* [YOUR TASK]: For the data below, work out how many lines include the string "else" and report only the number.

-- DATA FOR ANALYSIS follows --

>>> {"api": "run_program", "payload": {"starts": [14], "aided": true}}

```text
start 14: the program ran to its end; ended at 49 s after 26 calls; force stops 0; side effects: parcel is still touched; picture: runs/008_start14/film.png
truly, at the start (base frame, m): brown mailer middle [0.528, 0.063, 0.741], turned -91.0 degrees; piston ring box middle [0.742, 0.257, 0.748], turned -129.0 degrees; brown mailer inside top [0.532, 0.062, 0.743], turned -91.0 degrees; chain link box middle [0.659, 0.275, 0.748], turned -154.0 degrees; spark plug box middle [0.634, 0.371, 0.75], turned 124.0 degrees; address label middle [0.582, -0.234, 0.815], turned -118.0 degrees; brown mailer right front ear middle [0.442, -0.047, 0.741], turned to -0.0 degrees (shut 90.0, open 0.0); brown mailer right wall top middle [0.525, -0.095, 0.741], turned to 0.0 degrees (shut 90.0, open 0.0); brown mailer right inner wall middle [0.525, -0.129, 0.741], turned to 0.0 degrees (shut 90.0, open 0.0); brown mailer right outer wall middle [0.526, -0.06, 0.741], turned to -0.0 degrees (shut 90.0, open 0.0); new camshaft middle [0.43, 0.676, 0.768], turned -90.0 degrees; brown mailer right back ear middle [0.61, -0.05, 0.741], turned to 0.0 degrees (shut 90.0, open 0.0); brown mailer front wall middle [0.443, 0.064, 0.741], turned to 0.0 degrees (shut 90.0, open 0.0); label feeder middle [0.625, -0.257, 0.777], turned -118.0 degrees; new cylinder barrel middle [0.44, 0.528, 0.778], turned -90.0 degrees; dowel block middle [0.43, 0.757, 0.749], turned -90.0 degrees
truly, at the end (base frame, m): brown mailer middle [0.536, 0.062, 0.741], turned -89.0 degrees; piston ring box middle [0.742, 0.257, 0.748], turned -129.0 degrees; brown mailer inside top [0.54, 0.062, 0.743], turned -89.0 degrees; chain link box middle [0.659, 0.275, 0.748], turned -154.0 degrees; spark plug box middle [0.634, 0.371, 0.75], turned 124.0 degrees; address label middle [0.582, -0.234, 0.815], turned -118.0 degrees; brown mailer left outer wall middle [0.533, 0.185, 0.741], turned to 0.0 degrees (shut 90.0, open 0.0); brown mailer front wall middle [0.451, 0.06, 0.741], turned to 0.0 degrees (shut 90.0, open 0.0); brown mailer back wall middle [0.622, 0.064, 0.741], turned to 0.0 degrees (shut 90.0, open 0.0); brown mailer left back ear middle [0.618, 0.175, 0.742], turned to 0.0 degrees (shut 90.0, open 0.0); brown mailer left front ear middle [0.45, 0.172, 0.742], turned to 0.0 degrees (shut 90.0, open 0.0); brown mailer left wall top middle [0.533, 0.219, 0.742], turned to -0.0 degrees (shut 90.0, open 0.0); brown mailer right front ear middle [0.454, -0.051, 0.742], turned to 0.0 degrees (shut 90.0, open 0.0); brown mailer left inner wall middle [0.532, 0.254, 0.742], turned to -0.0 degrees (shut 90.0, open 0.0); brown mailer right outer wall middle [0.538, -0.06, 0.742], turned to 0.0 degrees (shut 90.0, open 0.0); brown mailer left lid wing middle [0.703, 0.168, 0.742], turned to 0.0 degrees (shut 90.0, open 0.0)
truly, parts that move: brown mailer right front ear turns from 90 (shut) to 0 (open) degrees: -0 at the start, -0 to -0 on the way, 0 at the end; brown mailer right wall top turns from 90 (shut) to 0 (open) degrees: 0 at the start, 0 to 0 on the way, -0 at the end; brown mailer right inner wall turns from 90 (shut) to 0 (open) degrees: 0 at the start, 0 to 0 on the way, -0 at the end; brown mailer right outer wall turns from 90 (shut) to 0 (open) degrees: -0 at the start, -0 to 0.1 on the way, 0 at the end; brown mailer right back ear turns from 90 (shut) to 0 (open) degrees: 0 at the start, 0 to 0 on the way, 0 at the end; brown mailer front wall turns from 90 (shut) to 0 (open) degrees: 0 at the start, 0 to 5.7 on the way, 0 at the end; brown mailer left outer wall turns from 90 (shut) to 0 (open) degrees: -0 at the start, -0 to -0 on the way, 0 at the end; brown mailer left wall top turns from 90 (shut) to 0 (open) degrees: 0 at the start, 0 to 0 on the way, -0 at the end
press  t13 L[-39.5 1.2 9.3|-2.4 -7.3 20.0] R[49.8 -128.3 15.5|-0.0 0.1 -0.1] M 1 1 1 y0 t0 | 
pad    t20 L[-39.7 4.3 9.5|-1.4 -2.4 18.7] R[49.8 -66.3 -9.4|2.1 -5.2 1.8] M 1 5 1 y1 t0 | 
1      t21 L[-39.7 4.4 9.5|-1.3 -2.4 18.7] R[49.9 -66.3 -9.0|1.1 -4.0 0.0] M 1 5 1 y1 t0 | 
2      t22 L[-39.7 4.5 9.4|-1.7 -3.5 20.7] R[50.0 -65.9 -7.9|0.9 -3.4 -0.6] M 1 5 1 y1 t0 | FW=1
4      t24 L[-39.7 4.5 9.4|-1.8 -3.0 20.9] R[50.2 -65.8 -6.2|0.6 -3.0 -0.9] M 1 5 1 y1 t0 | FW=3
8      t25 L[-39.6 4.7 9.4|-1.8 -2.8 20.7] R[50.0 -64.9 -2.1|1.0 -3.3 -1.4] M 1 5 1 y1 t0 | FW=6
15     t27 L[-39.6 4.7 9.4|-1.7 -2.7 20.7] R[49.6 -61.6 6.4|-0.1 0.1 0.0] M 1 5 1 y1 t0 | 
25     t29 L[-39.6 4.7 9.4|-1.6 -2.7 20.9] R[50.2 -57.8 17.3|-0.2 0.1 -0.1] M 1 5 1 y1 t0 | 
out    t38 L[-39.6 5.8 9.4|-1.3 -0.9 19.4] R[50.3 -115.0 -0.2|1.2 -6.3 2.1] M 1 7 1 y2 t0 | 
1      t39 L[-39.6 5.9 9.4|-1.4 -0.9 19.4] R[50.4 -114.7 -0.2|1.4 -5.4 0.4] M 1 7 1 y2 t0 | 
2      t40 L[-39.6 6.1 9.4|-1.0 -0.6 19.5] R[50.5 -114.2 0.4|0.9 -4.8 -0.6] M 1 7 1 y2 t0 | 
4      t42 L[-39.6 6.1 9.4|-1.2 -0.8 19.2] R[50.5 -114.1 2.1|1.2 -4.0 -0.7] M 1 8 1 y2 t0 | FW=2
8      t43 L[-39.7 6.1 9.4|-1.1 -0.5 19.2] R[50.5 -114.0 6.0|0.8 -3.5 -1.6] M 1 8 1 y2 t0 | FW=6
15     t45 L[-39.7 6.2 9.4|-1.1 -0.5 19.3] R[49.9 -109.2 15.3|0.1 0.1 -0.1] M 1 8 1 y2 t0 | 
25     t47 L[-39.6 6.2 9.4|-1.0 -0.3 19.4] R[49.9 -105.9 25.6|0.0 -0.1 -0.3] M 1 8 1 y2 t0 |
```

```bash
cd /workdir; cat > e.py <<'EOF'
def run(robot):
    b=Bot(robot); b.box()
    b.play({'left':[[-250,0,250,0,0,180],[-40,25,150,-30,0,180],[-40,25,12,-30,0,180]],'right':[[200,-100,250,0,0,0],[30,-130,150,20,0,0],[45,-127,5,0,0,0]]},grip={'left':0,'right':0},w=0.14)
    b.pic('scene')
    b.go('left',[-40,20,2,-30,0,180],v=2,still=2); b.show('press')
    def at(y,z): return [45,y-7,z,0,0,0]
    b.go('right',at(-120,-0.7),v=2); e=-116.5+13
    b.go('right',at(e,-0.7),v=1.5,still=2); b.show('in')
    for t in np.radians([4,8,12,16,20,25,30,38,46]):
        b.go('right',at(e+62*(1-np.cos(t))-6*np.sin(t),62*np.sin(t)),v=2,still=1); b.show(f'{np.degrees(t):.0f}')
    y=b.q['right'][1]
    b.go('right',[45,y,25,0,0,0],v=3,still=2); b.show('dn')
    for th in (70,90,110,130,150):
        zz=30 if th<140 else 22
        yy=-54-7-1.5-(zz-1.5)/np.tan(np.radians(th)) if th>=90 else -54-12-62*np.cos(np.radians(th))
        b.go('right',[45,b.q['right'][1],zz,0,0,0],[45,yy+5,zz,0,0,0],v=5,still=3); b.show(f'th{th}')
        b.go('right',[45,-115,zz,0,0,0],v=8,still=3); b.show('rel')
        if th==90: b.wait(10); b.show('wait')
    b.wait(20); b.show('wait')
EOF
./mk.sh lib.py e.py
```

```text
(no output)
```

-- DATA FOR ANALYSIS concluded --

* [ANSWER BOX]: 2